The winning and losing parties in most construction litigation have at least one thing in common - they both wind up paying their own legal expenses. That is fair enough for the losing party. But what about the winner who was forced into litigation to collect money that was legally due?
The economic reality of litigation is that without reimbursement for attorneys fees, the prevailing party is not made whole even when awarded its full claim. The legal cost of collection substantially reduces net recovery so that the party who wins in court still suffers a considerable loss. That is so unless the prevailing party can collect its legal cost from the party who forced the litigation and lost.

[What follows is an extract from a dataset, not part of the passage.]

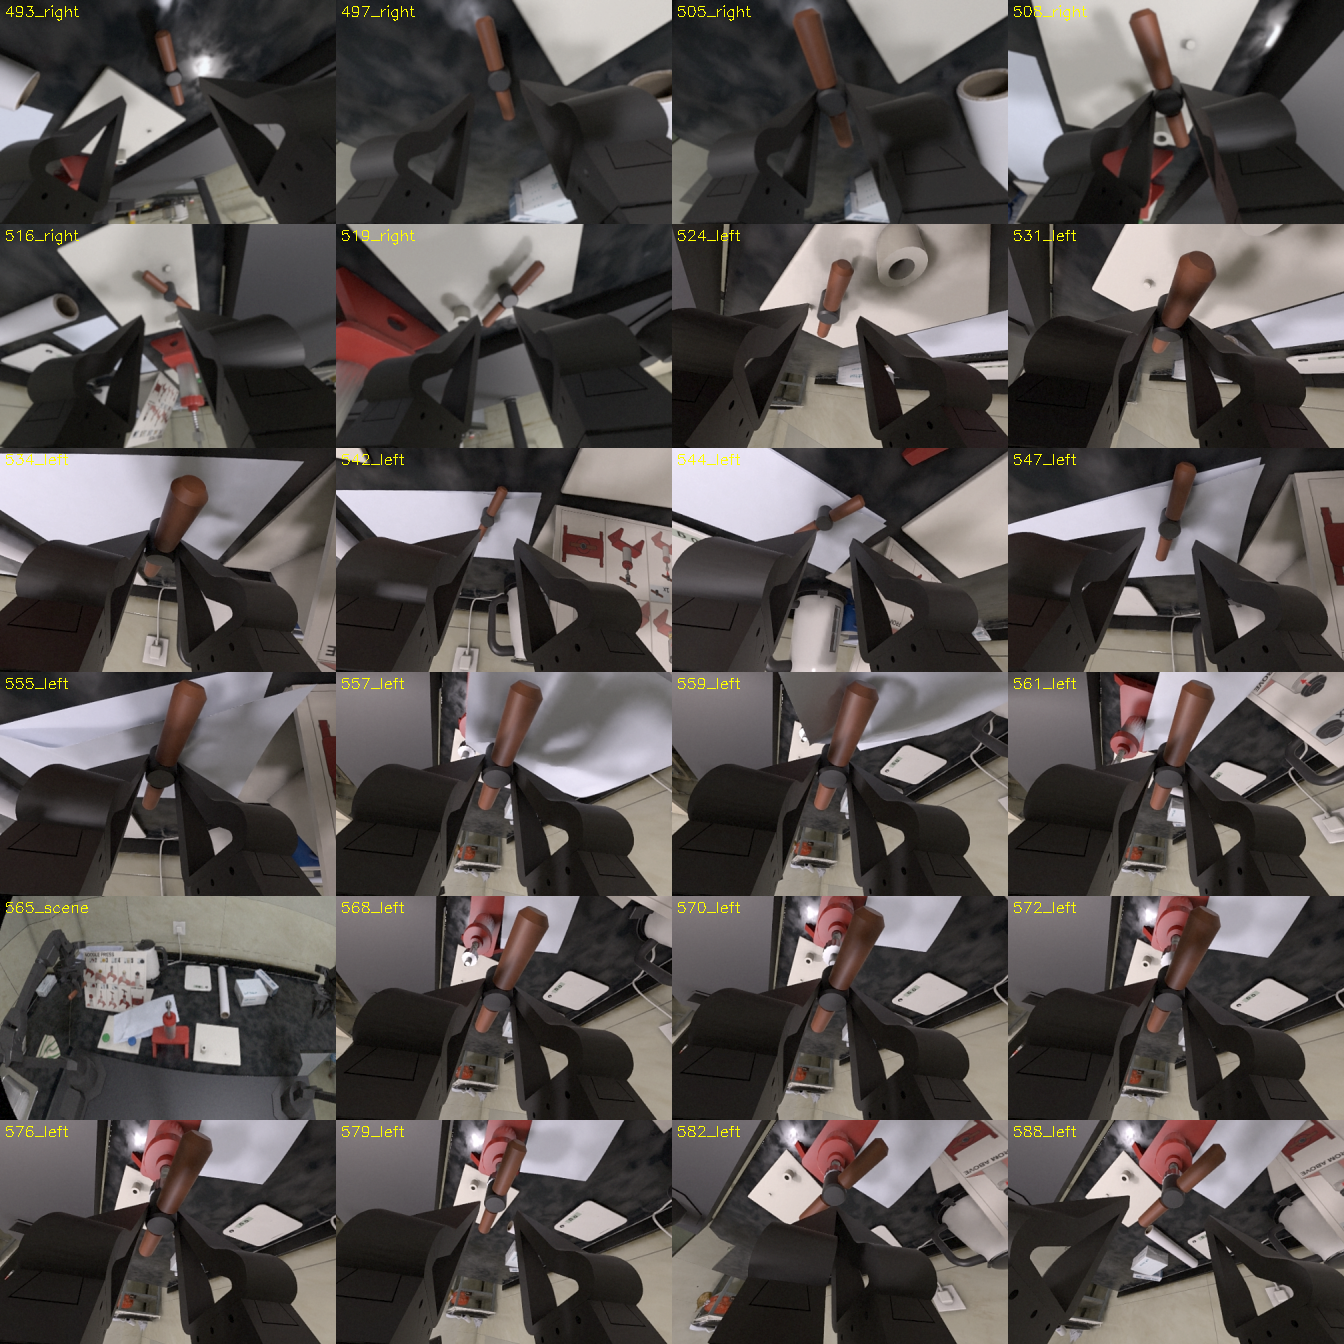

In Massachusetts (like most American jurisdictions) a prevailing party can recover its attorneys fees only where reimbursement is specifically provided for by statute or by the contract agreed to by both parties. There are three Massachusetts statutes that provide the possibility of recovering attorneys fees in litigation involving construction disputes. All three are limited in their application. The first is G.L. c. 149, §29, the public bonding statute. That statute enables subcontractors and suppliers on public projects in Massachusetts to recover attorneys fees based on time spent and result accomplished when they recover judgment for unpaid labor and materials covered by the statutory payment bond (See Construction Law Comments Winter 1995). C. 149, §29 does not apply at all to private construction projects.
The second statute is c. 93A, §11 which permits contractors and subcontractors (among other commercial parties) to recover reasonable attorneys fees and multiple damages against those who engage in unfair and deceptive commercial practices. The difficulty is establishing that the failure to pay for labor and materials was more than just a breach of contract, and involved some ulterior purpose that was highly unethical. (See Construction Law Comments Fall 1992). Without such proof there can be no recovery of attorneys fees under c. 93A.
The third and most limited statute permitting recovery of attorneys fees is c. 231, §6F. Under that statute a court may award the prevailing party its attorneys fees where the Court concludes the defenses raised by the losing party were frivolous and wholly without support. But, it is a rare case where the losing party does not have some arguable point which would avoid application of the statute.
Where none of these statutes applies, a party may recover its attorneys fees only if reimbursement of such costs are provided for in the contract executed by the parties. Massachusetts courts traditionally enforce contract provisions requiring one party to pay the other partys attorneys fees. The difficulty is getting both parties to a contract to agree to a provision transferring the entire legal cost of litigation to the losing party. It is a risk some parties are unwilling to assume voluntarily.
There is a hidden benefit, however, to a provision requiring reimbursement of attorneys fees to the prevailing party. When such provisions exist there is a much greater incentive to settle disputes short of litigation because the prospect of paying your own attorney, plus your opponents attorney if you lose, increases economic exposure to the point where compromise makes more sense than protracted legal warfare.
1A different approach exists in England where the prevailing party traditionally collects its full legal expenses from the losing party in every civil action.